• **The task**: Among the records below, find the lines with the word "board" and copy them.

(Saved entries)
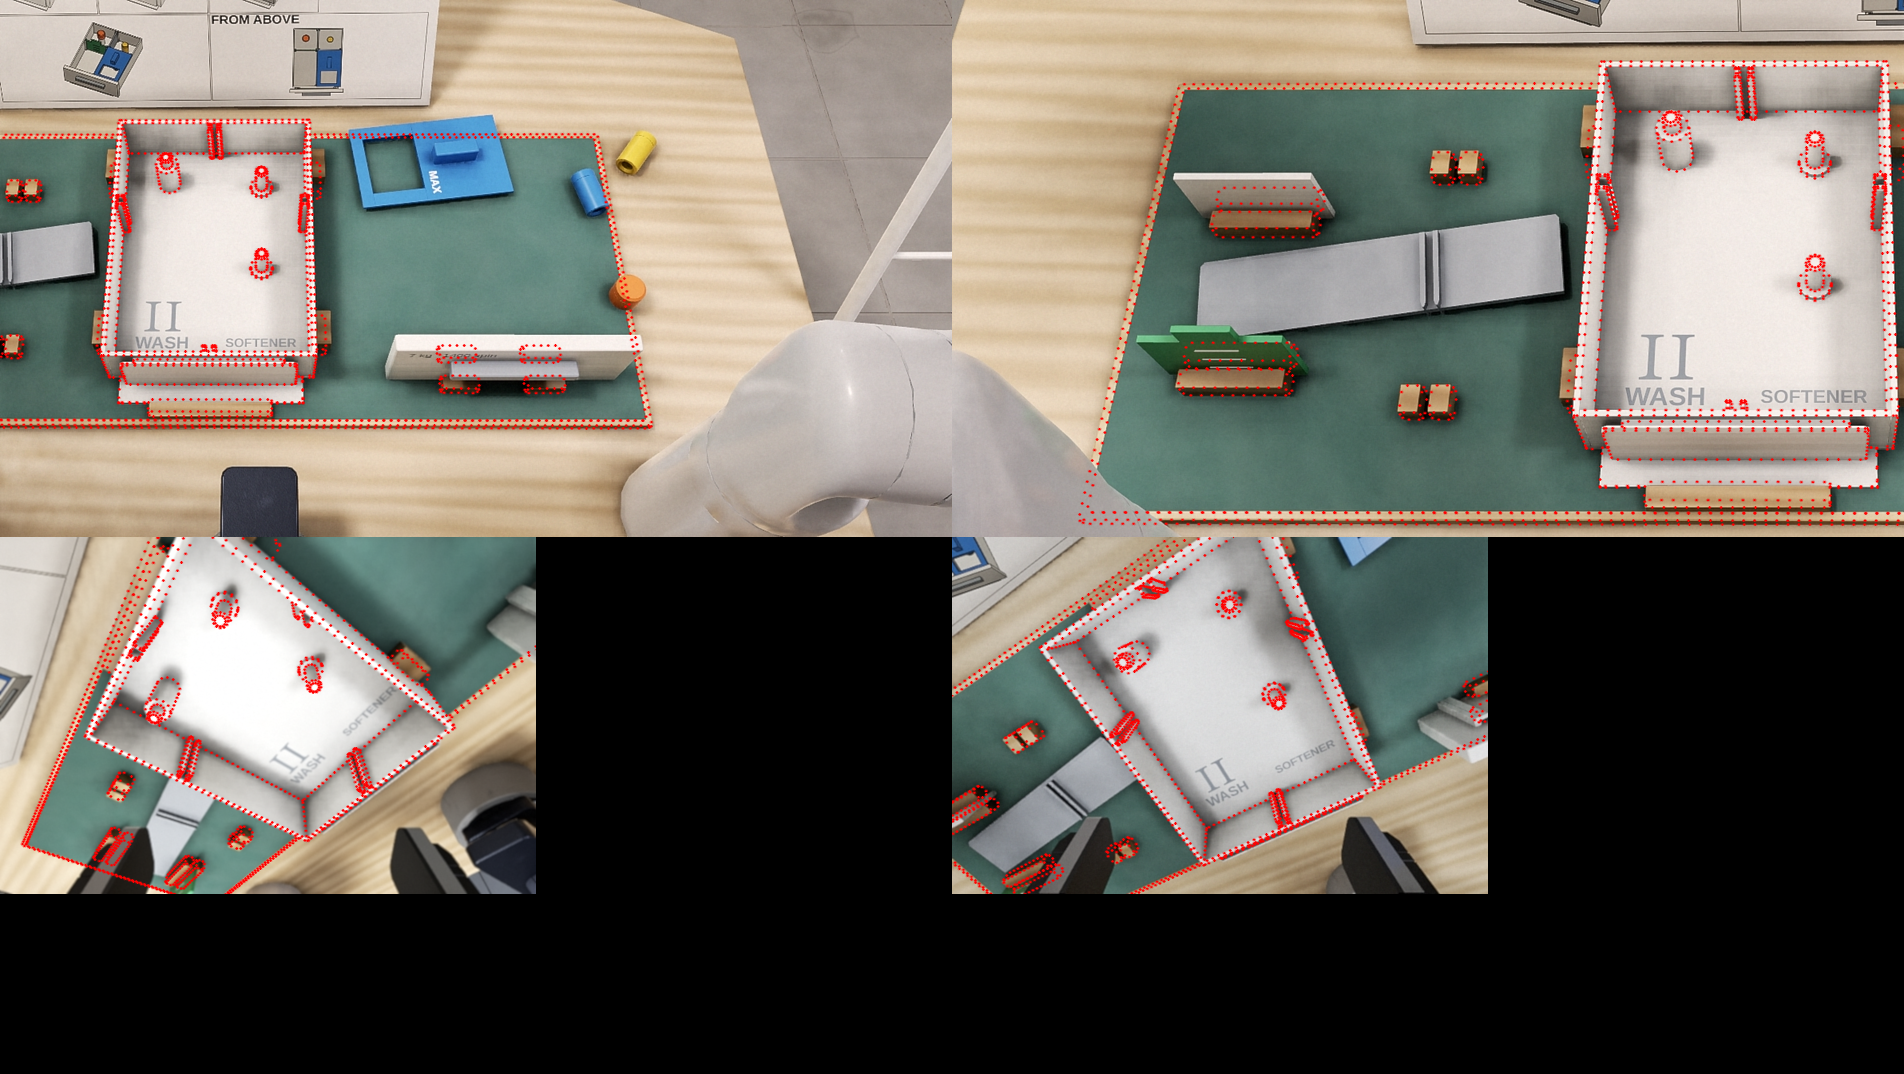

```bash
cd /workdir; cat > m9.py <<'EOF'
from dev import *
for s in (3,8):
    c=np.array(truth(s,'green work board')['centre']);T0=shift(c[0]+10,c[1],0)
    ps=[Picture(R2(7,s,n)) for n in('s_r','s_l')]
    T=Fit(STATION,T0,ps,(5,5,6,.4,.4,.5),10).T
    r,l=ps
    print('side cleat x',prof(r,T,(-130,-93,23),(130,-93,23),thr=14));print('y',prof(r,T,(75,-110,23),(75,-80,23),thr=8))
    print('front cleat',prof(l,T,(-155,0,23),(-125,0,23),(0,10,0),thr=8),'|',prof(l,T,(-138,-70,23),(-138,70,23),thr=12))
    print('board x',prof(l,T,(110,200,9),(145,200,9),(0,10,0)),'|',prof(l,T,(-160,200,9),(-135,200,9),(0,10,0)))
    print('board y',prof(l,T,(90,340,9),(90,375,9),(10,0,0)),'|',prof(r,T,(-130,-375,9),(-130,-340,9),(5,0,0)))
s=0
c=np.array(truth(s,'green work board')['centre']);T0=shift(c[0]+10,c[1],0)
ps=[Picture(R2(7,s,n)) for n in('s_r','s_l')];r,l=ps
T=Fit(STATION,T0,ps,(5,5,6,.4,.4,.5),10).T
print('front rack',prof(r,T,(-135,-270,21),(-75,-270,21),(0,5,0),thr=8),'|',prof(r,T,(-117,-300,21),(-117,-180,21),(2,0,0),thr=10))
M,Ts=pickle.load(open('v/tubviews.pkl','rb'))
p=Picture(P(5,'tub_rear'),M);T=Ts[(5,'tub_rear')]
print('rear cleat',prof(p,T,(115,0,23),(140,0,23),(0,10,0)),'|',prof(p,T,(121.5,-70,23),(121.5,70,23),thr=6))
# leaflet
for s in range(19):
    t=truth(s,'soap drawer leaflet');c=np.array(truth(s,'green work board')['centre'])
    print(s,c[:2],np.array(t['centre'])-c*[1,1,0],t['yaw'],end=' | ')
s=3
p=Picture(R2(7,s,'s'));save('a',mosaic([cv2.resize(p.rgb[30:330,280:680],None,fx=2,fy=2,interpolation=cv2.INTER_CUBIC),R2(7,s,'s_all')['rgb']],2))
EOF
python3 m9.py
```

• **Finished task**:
    c=np.array(truth(s,'green work board')['centre']);T0=shift(c[0]+10,c[1],0)
    print('board x',prof(l,T,(110,200,9),(145,200,9),(0,10,0)),'|',prof(l,T,(-160,200,9),(-135,200,9),(0,10,0)))
    print('board y',prof(l,T,(90,340,9),(90,375,9),(10,0,0)),'|',prof(r,T,(-130,-375,9),(-130,-340,9),(5,0,0)))
c=np.array(truth(s,'green work board')['centre']);T0=shift(c[0]+10,c[1],0)
    t=truth(s,'soap drawer leaflet');c=np.array(truth(s,'green work board')['centre'])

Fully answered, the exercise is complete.